Other users posted horrific scenes of Chinese law enforcement teams in hazmat suits dragging people from their homes and locking them in small boxes loaded on trucks. No one knows where they were taken. Videos depicted trucks, aerial vehicles and numerous workers spraying roads and pavements with disinfectant. A once-busy city looked like a deserted ghost town with empty streets and shuttered stores.

Besides keeping the world informed of the experience of the people of China through the outbreak, social media provided organizations like the WHO and CDC actionable data about the outbreak. According to the WHO, over 60 per cent of initial outbreak reports were from ‘unofficial informal sources’. Were it not for social media, it is possible that the Chinese government would have been less forthcoming with information about the outbreak.

The Coronavirus: What you Need to Know about the Global Pandemic|| Dr Swapneil Parikh , Maherra Desai , Dr Rajesh Parikh

Enabling Research, Novel Tools, and Real-time Information

During the COVID-19 outbreak, social media platforms have been extensively used to access accurate information from the WHO and CDC. News outlets have used Twitter and Facebook to keep users informed of the latest statistics about the disease. YouTube has provided access to a tremendous number of excellent videos about the virus and the disease.

The CDC routinely tracks tweets and Facebook posts for signs of a disease outbreak in various parts of the world. Using social media, they follow digital epidemiology to better understand the disease. Google tracks search trends; a spike in specific search terms can detect public health concerns or epidemics.

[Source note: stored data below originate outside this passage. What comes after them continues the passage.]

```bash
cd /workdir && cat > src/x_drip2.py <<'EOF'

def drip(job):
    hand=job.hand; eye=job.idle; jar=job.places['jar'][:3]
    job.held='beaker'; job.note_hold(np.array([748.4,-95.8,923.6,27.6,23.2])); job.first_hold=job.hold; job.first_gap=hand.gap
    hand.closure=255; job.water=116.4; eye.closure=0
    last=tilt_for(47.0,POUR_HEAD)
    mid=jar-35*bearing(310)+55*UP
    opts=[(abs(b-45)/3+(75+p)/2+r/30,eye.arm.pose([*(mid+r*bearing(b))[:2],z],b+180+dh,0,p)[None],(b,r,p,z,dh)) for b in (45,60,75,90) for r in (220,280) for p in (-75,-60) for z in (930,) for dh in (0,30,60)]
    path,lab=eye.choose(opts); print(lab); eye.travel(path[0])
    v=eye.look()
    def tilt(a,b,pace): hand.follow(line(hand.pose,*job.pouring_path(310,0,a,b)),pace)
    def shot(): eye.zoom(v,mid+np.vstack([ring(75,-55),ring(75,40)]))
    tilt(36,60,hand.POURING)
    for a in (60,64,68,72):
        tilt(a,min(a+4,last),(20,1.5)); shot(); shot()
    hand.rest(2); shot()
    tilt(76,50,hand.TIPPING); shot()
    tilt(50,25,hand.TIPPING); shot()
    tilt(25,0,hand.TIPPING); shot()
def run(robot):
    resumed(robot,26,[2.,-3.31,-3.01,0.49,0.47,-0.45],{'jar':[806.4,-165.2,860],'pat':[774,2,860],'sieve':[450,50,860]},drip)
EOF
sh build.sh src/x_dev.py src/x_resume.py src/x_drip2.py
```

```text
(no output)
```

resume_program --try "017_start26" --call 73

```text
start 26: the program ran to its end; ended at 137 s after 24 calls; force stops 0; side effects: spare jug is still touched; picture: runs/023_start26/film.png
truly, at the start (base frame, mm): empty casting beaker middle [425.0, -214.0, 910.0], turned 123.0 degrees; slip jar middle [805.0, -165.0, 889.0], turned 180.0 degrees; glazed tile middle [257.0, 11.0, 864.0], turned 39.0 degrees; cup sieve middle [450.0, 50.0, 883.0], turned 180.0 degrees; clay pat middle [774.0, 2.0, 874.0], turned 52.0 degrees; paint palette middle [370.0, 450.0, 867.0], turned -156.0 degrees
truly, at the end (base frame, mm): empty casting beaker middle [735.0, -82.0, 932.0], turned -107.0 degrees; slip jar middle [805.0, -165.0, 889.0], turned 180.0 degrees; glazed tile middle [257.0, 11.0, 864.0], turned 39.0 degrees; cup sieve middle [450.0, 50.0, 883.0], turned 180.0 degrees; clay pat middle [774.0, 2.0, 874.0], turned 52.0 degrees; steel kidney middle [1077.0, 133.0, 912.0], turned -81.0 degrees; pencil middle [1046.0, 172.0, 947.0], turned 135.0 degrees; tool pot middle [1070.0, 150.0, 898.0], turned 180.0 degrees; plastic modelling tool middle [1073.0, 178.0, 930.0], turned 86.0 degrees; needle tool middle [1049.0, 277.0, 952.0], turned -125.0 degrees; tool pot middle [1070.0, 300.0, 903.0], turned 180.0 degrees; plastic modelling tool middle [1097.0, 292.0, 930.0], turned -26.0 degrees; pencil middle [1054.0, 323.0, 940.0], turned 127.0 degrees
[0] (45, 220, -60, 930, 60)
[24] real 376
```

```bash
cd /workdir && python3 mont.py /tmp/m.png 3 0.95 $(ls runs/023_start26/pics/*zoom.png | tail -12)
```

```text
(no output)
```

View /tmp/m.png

Social media platforms also provide scientists and researchers with new tools to access new data sets and to share information in real time. A team at the Center for Systems Science and Engineering (CSSE) at Johns Hopkins University built an interactive dashboard to visualize and track reported cases of the COVID-19 in real time. They obtained their data from DXY.cn, a Chinese healthcare social network.

Information available on social media has also enabled a new era of digital epidemiological research. Researchers at the US National Institute of Health used a new approach to study the epidemiology and progression of the COVID-19 outbreak. The novelty of their approach was the reliance on social media and news reports for data.

 

The Other Side: Myths and Misinformation

During the initial phase of the COVID-19 outbreak, there was little factual information. Social media content creators churned out half-baked theories and blatant falsehoods. As has been observed in past outbreaks, the absence of reliable information coupled with an increasing death count results in panic, confusion and the suspension of critical thinking and fact-checking abilities.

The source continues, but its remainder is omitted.